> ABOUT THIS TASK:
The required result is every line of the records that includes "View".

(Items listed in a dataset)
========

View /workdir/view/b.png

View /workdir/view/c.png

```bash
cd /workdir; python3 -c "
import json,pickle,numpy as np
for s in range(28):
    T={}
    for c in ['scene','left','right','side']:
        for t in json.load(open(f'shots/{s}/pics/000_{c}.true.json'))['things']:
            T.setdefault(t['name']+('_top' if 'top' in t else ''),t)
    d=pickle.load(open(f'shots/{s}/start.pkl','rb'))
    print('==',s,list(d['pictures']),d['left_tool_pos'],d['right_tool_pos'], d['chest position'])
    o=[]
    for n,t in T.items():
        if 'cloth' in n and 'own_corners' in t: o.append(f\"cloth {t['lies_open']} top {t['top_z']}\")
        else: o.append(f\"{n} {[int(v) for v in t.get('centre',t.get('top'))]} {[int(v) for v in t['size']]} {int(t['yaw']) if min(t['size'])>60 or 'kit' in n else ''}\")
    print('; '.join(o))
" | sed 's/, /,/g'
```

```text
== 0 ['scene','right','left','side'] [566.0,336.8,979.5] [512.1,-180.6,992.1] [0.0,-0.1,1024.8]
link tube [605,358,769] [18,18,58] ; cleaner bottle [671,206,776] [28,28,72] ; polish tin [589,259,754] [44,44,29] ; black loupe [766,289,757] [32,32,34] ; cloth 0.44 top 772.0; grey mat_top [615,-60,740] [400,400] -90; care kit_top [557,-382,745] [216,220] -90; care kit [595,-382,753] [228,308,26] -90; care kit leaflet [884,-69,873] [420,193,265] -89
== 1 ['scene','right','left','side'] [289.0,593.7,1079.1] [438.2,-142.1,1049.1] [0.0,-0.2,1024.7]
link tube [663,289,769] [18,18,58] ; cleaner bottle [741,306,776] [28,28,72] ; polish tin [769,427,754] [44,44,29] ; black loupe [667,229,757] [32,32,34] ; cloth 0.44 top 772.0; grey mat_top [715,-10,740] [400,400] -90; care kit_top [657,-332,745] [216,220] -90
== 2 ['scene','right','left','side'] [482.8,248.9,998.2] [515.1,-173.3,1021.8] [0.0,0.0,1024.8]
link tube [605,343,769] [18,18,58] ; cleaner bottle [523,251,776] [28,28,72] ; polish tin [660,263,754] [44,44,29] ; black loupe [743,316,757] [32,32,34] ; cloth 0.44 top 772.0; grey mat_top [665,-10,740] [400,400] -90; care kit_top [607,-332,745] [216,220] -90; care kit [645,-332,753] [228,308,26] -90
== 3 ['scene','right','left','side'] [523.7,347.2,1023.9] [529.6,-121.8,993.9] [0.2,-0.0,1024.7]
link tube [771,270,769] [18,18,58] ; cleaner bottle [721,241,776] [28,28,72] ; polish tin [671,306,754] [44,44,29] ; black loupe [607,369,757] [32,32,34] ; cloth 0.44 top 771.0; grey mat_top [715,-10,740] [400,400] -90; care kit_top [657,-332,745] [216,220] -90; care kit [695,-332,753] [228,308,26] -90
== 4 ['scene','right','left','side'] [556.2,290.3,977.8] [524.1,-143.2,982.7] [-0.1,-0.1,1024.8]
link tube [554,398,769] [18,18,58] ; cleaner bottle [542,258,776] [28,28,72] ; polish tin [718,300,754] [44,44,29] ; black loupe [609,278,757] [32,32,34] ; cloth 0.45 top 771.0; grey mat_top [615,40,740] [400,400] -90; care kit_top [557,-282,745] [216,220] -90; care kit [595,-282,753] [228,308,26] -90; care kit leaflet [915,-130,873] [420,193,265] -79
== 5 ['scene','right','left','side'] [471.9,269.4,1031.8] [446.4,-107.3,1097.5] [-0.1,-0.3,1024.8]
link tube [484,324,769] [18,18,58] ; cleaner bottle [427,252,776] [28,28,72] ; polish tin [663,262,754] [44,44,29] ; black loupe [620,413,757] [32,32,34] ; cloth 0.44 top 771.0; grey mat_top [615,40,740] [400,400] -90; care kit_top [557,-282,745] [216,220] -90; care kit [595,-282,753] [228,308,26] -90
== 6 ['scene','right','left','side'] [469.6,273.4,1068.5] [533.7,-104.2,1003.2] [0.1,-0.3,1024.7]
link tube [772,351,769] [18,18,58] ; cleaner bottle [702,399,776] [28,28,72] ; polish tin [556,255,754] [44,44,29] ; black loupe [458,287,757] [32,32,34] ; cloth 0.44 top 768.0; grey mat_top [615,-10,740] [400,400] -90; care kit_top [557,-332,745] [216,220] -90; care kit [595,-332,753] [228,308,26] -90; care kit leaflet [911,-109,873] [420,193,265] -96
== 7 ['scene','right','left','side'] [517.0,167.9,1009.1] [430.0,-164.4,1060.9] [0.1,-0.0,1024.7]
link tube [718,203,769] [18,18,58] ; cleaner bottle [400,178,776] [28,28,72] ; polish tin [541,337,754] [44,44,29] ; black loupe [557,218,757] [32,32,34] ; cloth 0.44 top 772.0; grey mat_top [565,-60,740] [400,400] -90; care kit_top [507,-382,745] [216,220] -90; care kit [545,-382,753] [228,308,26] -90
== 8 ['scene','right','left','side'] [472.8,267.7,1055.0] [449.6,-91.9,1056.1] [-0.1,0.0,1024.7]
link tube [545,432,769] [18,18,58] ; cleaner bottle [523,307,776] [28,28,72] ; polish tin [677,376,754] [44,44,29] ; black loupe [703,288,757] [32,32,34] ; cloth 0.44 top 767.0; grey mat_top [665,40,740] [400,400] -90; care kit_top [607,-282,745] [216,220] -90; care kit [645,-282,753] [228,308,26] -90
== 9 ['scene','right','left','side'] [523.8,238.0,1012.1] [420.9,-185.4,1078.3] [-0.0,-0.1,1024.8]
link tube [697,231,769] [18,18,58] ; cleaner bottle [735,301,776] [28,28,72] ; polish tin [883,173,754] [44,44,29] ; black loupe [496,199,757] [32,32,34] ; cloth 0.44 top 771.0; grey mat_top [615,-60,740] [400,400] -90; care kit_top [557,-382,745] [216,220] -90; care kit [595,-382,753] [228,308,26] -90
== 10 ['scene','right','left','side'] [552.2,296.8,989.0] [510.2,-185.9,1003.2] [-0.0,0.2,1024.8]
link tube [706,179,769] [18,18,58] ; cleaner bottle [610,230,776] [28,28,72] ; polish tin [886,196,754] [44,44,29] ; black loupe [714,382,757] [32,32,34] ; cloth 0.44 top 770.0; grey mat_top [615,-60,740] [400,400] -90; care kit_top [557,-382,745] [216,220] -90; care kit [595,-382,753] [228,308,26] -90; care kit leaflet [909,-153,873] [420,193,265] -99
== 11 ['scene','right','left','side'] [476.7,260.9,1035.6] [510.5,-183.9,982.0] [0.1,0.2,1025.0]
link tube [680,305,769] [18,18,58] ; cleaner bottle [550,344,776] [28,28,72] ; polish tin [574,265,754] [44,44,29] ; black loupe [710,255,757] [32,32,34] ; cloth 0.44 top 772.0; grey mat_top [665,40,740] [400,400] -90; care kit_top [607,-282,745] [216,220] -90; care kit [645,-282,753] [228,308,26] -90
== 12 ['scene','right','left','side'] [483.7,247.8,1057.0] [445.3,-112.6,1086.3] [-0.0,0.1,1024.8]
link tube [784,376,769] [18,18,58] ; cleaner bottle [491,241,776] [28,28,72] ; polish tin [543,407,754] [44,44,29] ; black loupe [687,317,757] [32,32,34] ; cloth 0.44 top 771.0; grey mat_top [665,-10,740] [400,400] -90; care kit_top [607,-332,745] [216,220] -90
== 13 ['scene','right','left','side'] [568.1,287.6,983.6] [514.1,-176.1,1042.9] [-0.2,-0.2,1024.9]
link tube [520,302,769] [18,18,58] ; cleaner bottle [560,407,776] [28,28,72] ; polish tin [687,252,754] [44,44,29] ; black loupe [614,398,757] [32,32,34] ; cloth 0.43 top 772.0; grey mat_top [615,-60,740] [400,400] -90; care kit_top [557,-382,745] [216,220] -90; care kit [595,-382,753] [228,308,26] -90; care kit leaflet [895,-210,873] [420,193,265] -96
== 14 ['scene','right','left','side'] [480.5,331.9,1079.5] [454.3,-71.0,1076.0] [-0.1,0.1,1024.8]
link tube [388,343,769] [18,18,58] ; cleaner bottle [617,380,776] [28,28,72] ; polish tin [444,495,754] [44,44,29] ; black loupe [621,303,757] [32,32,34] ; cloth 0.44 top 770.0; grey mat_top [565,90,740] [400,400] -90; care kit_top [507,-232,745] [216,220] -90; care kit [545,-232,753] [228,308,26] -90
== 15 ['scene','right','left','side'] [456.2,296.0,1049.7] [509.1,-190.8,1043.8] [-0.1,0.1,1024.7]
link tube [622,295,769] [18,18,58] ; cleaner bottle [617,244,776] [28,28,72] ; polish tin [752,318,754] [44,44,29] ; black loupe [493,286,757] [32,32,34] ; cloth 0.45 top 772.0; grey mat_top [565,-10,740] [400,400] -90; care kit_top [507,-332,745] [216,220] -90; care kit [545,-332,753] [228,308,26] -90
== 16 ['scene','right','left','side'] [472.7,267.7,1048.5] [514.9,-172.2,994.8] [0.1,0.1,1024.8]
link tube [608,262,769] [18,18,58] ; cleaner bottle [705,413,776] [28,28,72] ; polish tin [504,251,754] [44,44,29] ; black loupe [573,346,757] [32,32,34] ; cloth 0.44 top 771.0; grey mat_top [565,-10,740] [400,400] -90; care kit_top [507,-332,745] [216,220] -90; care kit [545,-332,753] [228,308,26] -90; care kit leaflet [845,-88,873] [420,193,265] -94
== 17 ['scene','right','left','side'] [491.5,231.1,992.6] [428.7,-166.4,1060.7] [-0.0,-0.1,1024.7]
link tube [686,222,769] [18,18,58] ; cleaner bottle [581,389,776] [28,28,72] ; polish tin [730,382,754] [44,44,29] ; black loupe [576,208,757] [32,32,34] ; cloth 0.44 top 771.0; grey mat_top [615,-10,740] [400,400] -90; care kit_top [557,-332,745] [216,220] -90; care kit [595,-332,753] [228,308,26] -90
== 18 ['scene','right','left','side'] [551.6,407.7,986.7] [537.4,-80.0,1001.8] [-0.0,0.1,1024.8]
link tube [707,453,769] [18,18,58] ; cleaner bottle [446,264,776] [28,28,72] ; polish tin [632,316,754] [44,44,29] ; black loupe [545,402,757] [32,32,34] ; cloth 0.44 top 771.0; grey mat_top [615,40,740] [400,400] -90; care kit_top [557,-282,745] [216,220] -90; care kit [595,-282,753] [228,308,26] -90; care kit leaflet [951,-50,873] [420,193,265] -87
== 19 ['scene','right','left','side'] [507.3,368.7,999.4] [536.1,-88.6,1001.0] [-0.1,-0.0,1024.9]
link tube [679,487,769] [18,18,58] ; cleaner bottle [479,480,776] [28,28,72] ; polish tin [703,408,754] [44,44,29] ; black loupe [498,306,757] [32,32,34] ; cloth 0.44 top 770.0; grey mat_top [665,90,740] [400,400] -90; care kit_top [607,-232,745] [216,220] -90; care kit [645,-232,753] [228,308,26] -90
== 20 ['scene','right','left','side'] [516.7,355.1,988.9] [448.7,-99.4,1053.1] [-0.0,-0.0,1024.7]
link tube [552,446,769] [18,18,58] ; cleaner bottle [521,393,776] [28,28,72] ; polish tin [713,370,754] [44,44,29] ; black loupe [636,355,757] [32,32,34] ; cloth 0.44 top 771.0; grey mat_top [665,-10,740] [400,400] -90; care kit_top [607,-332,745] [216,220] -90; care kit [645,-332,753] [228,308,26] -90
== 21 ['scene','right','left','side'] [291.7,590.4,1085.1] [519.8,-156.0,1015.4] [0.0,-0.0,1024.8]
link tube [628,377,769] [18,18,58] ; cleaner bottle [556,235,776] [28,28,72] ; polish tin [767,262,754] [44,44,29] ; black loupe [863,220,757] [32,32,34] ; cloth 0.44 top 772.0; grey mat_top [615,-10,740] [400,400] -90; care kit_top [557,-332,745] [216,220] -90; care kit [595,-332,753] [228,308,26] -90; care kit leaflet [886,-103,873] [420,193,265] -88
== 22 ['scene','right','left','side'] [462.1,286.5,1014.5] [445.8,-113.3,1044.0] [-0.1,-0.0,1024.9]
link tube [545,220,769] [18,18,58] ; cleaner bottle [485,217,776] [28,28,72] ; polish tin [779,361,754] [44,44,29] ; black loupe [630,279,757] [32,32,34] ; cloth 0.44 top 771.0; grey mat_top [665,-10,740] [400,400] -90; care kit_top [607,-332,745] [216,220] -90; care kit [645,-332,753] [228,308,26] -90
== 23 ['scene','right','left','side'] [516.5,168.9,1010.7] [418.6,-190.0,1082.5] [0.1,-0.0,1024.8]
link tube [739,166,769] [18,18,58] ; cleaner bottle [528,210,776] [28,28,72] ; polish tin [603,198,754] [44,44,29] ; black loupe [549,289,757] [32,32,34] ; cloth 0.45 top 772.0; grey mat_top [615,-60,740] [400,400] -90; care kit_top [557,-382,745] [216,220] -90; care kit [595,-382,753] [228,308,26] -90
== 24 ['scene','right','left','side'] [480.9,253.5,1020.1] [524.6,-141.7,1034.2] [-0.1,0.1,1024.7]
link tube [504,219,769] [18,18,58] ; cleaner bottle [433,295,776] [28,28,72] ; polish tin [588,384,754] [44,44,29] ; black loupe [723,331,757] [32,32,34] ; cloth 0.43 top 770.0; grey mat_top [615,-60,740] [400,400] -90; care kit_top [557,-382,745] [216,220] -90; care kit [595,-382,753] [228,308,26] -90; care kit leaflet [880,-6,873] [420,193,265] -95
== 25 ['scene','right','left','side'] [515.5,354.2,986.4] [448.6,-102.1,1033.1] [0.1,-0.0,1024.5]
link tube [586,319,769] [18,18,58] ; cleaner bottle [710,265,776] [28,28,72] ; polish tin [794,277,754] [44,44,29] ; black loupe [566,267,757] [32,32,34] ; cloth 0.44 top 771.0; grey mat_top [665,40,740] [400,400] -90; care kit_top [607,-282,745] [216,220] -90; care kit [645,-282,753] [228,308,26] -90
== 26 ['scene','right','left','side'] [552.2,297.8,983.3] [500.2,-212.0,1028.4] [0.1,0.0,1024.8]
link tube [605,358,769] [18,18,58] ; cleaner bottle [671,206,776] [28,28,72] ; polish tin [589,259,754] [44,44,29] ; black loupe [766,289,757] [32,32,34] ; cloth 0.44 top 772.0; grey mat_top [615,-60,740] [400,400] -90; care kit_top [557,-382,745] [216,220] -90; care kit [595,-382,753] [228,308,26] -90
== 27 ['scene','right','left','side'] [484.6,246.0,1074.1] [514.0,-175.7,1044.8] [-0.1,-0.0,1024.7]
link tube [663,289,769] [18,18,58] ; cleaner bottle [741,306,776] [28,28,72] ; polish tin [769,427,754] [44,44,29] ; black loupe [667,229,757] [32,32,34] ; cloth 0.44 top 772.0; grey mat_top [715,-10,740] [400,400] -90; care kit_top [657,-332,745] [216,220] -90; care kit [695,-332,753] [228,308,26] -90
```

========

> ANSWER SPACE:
View /workdir/view/b.png
View /workdir/view/c.png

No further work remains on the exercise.